America hires a strongman



Former President Donald Trump, the Republican presidential nominee, holds his final campaign rally in Grand Rapids, Michigan, after midnight on Tuesday morning, Election Day, Nov. 5, 2024. (Doug Mills/The New York Times)

By Lisa Lerer


Donald Trump told Americans exactly what he planned to do.


He would use military force against his political opponents. He would fire thousands of career public servants. He would deport millions of immigrants in military-style roundups. He would crush the independence of the Department of Justice, use government to push public health conspiracies and abandon America’s allies abroad. He would turn the government into a tool of his own grievances, a way to punish his critics and richly reward his supporters. He would be a “dictator” — if only on Day One.


And, when asked to give him the power to do all of that, the voters said yes.
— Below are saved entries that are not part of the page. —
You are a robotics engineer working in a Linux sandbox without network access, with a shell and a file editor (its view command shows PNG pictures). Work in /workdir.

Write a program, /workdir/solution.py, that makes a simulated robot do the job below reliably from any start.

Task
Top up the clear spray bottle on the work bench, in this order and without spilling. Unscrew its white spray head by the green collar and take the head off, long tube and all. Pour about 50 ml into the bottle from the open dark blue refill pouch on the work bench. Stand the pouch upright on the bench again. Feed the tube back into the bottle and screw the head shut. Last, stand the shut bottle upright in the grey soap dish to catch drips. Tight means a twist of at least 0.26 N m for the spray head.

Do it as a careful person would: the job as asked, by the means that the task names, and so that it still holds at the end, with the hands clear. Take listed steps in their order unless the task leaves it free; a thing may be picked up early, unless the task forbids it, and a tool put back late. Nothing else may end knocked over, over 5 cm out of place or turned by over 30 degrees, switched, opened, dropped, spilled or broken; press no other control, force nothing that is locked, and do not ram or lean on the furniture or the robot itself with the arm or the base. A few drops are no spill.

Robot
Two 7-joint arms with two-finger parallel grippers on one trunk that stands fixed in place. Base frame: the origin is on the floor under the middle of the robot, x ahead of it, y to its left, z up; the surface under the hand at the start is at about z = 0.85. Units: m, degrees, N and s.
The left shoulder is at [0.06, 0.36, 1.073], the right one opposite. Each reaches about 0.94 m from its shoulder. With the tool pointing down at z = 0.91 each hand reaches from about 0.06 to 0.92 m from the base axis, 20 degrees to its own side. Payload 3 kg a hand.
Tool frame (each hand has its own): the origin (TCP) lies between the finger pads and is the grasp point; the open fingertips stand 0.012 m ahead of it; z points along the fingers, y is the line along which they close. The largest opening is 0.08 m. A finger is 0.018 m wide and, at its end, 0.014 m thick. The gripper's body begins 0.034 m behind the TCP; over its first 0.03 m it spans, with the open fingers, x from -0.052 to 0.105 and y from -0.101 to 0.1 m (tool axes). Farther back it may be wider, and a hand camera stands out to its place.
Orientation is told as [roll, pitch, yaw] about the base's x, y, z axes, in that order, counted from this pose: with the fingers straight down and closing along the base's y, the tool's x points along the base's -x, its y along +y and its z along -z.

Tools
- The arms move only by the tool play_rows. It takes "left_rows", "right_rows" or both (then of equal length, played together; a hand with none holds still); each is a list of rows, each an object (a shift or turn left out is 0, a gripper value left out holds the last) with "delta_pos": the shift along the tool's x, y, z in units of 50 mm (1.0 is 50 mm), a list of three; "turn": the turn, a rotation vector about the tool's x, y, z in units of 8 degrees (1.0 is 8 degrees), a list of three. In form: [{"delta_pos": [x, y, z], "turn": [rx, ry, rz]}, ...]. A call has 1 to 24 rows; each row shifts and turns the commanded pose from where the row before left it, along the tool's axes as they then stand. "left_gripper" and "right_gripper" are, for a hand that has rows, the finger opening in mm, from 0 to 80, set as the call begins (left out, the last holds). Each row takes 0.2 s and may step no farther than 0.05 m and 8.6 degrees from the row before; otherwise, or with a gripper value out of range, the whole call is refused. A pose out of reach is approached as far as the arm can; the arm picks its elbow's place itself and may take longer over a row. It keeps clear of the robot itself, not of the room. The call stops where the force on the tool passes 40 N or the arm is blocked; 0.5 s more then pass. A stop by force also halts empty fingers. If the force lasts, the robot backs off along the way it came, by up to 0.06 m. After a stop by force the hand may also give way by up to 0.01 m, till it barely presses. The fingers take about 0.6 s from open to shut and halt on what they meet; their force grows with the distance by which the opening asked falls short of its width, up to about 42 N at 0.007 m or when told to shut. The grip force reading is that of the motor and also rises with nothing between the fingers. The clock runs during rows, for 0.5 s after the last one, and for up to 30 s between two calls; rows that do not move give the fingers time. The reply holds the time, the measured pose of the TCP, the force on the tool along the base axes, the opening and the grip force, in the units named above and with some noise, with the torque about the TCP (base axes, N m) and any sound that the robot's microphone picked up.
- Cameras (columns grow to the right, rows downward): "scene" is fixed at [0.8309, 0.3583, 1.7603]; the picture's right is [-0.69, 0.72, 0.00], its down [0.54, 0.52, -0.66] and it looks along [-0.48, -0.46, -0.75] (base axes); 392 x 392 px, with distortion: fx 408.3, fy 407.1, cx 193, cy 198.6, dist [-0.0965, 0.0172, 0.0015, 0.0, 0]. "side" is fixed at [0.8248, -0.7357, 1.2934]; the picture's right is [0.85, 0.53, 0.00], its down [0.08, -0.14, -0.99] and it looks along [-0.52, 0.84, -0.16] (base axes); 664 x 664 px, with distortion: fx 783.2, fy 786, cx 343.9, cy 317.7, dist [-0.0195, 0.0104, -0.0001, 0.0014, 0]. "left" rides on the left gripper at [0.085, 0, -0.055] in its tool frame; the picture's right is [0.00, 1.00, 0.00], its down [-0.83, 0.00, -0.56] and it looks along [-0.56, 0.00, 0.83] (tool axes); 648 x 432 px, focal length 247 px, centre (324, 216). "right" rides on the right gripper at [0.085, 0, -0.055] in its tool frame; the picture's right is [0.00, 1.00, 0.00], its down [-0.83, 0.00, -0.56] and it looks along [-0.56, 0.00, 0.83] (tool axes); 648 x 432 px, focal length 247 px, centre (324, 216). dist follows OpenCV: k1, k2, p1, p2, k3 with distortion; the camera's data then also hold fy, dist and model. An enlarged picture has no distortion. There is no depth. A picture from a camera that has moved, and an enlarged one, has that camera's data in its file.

This was a conquering of the nation not by force but with a permission slip. Now, America stands on the precipice of an authoritarian style of governance never before seen in its 248-year history.


After defeating Vice President Kamala Harris, who would have become the first female U.S. president, Trump will bring his own historic firsts into the White House: the only president convicted of dozens of crimes, accused of dozens more and twice impeached.


Unlike in 2016, when he scored a surprise electoral victory but lost the popular vote, Trump will go to Washington able to claim a broad mandate. Over his four years out of power, he rebuilt the Republican Party in his image, creating a movement that only seemed to strengthen with every recrimination. He will begin his second term bound by few political norms, after a campaign in which he seemed to defy every one.


He did well in the battleground states, winning at least five of the seven, and appeared on track to win the popular vote — the first time a Republican candidate has done that since George W. Bush in 2004. His party flipped the Senate, and was in range of maintaining control of the House of Representatives. Blue areas shifted toward him, with Trump improving his performance in places like New York City by double digits. So did suburbs, rural areas, even college towns.


“America has given us an unprecedented and powerful mandate,” Trump told cheering supporters at the convention center in West Palm Beach, Florida, for a victory party before the result was official. “I will govern by a simple motto: promises made, promises kept.”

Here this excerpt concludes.